When I walk through the door, I see that the woman whose name I still don't know is waiting for me. Her hands are placed on her sides, and I can tell by her expression that she is ready to get into a huge discussion with me.

"Listen, do you have any idea what happened to that woman inside that room?" I beat her to it, pointing to the closed door while feeling my anger rise.

She rolls her eyes, her arms now crossed in front of her chest. "Of course, I know. She almost gave birth on her own. It's something that happens quite often. It's not something that shocks us around here, certainly not me."

She has a supercilious attitude over her, and given her grey hair, the lines in her face, and her overall I'm-tired-as-fuck demeanor, I'm sure she has enough experience.

But the fact that she has no idea what is actually going on, along with the fact that she acts as if giving birth on your own isn't a big deal, make it impossible for me to hold back any longer.

"That woman gave birth on her own, after spending God knows how long in a dark, filthy room, with inside only a mattress. Chains attached on the wall made sure she couldn't leave. A little more sympathy would be very suitable," I growl, my fists clenched.

I've never been this angry, I swear to God.

She opens her mouth to respond, but I beat her to it, again. "On top of it, you barge into that room, not even bothering to knock, and immediately ask for her baby which she had in her arms for fucking two minutes. You don't ask her how she feels after her surgery, you ignore the fact that she is scared, and you practically pull her baby away from her after you knew how panicked she was right before I came in. You bloody told me how all she did was ask for her baby."
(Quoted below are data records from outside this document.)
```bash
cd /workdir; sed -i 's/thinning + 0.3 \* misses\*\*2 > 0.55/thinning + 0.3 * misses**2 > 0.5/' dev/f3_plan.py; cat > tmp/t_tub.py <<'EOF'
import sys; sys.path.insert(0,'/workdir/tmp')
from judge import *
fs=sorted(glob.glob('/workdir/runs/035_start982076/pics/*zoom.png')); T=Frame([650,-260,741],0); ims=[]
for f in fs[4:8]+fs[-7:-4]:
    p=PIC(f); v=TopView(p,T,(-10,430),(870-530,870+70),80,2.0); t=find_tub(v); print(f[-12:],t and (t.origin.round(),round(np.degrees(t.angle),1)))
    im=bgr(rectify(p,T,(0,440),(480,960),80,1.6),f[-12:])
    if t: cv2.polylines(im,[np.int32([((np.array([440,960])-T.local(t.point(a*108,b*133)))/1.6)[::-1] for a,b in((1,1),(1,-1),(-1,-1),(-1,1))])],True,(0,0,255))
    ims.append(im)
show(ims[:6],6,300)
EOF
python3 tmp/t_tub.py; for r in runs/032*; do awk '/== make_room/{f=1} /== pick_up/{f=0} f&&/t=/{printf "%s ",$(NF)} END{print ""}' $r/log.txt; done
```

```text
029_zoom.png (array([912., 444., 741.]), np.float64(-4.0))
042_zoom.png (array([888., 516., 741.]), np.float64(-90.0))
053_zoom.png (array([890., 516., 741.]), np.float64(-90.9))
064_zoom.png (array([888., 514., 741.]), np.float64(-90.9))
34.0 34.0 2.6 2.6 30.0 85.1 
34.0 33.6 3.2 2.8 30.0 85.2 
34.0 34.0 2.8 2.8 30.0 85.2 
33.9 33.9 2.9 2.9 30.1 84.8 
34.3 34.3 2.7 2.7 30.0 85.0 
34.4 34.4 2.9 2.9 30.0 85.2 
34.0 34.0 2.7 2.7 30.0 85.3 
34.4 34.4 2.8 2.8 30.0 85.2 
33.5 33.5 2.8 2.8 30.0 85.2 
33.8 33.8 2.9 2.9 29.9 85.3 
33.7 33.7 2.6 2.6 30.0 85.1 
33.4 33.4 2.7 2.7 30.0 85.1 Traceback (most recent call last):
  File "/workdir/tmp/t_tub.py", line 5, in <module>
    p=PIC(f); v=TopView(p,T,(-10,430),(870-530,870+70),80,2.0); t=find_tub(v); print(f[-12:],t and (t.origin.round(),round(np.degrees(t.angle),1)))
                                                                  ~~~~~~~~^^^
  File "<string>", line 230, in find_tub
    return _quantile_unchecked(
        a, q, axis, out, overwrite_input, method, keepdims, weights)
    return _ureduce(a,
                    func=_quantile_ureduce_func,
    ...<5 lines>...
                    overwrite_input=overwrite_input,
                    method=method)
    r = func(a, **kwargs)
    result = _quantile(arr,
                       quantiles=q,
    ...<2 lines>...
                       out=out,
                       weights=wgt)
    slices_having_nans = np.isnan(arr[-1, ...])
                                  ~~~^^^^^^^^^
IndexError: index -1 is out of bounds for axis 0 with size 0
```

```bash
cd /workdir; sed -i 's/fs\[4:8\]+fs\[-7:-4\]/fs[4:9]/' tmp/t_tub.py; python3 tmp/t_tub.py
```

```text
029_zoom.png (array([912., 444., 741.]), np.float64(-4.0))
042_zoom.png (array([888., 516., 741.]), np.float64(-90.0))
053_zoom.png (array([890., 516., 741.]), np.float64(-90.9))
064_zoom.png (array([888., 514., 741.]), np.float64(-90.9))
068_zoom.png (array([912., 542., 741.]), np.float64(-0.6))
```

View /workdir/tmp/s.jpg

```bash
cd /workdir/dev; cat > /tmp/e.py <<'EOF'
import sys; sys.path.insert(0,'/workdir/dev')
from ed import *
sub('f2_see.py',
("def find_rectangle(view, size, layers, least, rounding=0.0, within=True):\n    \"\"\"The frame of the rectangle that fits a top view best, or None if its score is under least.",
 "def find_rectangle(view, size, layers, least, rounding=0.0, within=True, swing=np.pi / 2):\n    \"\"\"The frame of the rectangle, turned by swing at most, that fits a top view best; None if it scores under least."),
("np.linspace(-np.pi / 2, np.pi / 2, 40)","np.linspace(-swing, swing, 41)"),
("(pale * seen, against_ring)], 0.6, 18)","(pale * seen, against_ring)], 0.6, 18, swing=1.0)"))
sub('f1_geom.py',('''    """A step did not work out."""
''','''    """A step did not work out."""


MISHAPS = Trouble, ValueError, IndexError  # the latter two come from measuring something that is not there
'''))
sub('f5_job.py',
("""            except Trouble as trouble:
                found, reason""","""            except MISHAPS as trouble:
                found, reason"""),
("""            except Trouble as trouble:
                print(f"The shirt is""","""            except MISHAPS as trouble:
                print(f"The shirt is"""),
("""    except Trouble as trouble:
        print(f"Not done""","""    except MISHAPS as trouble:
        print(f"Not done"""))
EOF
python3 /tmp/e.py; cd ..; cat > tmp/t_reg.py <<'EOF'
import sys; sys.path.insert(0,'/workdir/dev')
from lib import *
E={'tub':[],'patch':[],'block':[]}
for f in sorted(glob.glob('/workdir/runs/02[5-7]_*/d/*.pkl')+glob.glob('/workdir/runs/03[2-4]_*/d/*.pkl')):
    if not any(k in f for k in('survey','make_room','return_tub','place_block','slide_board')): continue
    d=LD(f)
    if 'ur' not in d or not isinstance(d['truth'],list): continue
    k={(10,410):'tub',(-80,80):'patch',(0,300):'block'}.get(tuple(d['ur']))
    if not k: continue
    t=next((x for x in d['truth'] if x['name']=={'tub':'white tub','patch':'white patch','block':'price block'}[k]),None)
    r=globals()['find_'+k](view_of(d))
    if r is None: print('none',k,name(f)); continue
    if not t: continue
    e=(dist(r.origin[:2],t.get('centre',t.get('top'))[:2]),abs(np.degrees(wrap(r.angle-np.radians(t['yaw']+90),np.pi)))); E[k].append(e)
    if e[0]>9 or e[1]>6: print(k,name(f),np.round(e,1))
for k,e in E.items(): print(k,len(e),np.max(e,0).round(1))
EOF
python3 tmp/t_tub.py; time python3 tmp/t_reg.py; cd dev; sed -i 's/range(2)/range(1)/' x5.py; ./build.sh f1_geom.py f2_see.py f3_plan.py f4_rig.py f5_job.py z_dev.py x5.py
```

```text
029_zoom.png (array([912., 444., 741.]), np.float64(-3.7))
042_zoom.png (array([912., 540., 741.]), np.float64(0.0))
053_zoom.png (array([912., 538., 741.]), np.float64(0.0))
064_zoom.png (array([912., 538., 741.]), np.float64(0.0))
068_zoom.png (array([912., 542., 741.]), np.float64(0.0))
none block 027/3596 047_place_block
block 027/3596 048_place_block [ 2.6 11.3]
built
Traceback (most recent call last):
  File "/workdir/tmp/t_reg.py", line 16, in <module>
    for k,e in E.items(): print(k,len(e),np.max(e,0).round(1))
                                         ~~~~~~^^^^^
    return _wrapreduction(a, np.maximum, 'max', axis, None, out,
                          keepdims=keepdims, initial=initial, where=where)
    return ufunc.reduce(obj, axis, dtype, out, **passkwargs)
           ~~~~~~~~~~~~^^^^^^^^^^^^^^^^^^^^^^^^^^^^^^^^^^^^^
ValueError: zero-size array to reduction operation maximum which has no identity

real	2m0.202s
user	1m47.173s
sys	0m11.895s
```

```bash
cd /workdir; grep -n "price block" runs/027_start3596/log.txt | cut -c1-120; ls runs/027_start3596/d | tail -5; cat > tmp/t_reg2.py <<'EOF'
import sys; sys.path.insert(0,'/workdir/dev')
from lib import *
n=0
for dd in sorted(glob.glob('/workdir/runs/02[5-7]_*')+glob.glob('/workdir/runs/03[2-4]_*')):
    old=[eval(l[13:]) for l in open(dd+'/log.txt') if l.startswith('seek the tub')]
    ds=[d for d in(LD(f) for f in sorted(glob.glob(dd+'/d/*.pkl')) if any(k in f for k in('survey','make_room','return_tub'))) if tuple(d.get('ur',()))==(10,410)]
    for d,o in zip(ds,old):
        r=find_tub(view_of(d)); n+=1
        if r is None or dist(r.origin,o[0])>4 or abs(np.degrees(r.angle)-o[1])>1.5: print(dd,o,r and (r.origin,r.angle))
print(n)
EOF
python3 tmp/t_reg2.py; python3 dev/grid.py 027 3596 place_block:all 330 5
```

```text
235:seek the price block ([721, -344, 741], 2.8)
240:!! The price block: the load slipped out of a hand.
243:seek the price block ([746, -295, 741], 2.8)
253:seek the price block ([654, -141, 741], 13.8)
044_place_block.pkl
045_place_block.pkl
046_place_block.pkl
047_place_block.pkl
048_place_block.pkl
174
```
By the time I'm done with my rant, I'm out of breath and she is staring at me with wide eyes. Her arms now hang slack along her body, her assertive expression replaced by shock and maybe even a little shame.

I stare at her, waiting for any type of reaction. I'm not sure what I want to hear from her, but I sure as hell want a confirmation that she's understood what I said.

Her mouth opens and closes a few times, visibly searching for words. After a few tries, she is finally able to form some words. "With all due respect Sir, that girl has been unapproachable from the moment she woke from her narcosis. She hasn't been talking, only asking for her baby, and when anyone came close to check on her, she screamed. It is my job to look out for her and her baby, and she is making it quite impossible. Now, I'm not sure who you are in all-"

"For now, it seems like I'm the only one she doesn't push away," I cut her off, not giving a fuck about courtesy. "She isn't screaming at me, and she is talking to me. She even lets me hold her baby. So, I suggest that you indeed do what is expected of you; taking care of Josephine and her baby. You can start by bringing in something to eat and drink since it looks as if she hasn't had any in days." Which is probably closer to the truth than I want to know, I silently add.

She rolls her eyes once again, only this time with her head down in hopes I don't notice. "Fine," she growls, and then walks past me, her shoulder bumping against my arm in irritation. It's almost comical.

I take a deep breath and make sure the anger is not visible on my face before I knock on the door. After getting a soft "come in", I enter.

Josephine is still sitting on the bed, in the same position as when we left the room. She is rocking her baby, trying to get her back to sleep. Daisy isn't crying anymore, but I can hear little whimpers, much the same as right before I gave her the bottle.

Daisy, like a flower. It's really a name that suits her.

"I'm sorry about that," I mumble as I close the door. I then walk back to the chair I was sitting on. In the meantime, Josephine slowly and with a painful frown moves back into a more comfortable position, visibly relaxing now that she sees I'm the only one who came back.

"It's okay," she softly says, looking down at Daisy. "I think she might be hungry again."

I stand from my chair and bend a little so I can see Daisy properly. Her mouth is snapping open and shut, her head searching. It's exactly what she did right before I offered her my finger.